Fed Scales Back Emergency Lending Programs
June 25, 2009 - 1:06 PMThe Federal Reserve took the first step Thursday toward winding down the numerous emergency lending programs it launched last fall at the height of the financial crisis.
The Fed will allow one program intended to support money market mutual funds to lapse by Oct. 31, and is reducing the amount it will lend to banks under two others.
At the same time, the Fed is extending through Feb. 1, four other programs scheduled to expire Oct. 31.
The changes are the first by the central bank designed to scale back its efforts to support the financial system. The Fed pumped trillions of dollars into commercial and investment banks through an alphabet-soup of emergency programs as the banks hoarded cash and refused to lend to each other and consumers late last year.
At the same time, the Fed is moving cautiously. The program that will end in October hasn't actually been used, and the programs being scaled back have seen much less demand from banks in recent months.

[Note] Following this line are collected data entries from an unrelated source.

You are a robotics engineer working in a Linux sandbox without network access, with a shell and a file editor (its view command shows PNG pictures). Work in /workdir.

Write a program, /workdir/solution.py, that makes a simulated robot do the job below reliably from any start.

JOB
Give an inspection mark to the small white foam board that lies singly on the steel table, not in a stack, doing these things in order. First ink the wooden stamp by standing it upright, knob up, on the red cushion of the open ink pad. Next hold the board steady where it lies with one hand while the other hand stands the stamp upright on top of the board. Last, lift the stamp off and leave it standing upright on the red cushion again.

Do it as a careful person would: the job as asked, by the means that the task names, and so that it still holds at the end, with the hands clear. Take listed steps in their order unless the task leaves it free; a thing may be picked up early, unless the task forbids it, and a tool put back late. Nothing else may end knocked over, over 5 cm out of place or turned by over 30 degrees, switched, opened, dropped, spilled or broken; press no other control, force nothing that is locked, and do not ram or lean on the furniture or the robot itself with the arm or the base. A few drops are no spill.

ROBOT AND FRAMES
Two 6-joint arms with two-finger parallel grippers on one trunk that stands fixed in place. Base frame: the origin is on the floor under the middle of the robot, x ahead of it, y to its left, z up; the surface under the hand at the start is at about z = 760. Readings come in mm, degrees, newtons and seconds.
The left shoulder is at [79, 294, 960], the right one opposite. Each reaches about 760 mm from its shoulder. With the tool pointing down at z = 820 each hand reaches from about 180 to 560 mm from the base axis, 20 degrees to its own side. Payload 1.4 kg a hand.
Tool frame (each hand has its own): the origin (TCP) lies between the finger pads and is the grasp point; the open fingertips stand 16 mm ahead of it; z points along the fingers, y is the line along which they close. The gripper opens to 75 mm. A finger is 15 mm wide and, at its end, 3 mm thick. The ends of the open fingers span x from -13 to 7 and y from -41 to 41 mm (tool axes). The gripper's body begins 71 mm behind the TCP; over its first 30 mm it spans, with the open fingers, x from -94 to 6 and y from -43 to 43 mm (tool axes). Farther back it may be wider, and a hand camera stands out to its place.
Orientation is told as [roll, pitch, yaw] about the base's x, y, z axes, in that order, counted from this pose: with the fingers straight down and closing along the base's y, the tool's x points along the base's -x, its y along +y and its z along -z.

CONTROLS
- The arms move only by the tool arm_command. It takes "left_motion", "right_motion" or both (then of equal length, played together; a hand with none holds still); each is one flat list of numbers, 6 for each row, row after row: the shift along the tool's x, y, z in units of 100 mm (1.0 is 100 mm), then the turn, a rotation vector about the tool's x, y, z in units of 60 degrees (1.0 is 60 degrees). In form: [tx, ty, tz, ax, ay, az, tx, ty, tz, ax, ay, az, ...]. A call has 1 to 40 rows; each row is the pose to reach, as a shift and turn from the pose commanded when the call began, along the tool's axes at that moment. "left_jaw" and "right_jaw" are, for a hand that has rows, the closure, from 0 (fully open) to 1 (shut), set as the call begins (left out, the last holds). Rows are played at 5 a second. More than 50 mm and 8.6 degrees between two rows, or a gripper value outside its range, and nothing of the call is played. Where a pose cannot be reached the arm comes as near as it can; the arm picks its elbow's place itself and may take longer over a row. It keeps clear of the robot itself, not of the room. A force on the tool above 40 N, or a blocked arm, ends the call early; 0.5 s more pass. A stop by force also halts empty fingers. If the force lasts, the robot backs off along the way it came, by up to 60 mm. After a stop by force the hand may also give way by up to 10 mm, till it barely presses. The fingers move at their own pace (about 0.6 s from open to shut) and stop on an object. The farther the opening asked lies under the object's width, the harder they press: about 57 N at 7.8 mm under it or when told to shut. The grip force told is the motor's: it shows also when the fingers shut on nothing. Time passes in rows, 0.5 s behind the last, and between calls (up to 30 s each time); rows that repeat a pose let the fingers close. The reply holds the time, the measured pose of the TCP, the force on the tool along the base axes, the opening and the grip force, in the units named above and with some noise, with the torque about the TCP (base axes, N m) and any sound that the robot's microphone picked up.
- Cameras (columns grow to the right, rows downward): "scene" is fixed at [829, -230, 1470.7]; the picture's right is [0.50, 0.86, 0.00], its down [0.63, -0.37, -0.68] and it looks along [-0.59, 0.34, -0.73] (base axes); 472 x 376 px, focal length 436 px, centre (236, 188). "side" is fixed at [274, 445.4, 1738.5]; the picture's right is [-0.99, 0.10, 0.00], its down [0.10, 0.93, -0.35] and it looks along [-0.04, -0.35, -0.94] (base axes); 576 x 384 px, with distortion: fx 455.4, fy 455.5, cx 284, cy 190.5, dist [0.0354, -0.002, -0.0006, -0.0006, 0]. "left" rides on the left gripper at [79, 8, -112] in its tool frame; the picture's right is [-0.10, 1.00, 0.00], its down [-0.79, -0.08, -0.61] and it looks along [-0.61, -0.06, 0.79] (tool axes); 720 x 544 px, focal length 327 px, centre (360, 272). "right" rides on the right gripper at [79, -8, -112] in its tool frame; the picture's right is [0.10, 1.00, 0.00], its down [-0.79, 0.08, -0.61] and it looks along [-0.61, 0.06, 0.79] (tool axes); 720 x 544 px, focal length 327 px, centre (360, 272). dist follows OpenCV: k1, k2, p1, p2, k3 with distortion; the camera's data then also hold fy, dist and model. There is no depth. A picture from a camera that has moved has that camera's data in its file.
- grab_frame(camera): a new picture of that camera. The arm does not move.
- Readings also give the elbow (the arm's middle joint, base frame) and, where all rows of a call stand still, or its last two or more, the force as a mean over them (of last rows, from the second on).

The Fed says the moves reflect its view that "financial markets have improved in recent months, but market functioning in many areas remains impaired" and likely will be "strained for some time."
The Fed said it will allow the Money Market Investor Funding Facility to expire Oct. 31. The program was part of the government's efforts last fall to prevent a run on money market mutual funds, after one fund saw its shares fall below $1 in the wake of Lehman Brothers' collapse in September.
The Fed facility, which was never used, was intended to reassure investors that money funds would be able to fully redeem their investments, by allowing the funds to sell assets to the central bank.
The Fed also said it will reduce the maximum amount it will lend under the Term Auction Facility, which provides one-month loans to banks, to $500 billion from $600 billion.
The Fed has lent $336.6 billion under the TAF, down from a peak of $493.1 billion in March.
The Term Securities Lending Facility, which allows investment banks to borrow the Fed's Treasury securities in exchange for riskier mortgage-backed securities and corporate bonds, also is being scaled down.
The maximum amount outstanding under that program will drop to $75 billion from $200 billion. The use of that program has dropped to $15.75 billion from a peak of $233.6 billion in October.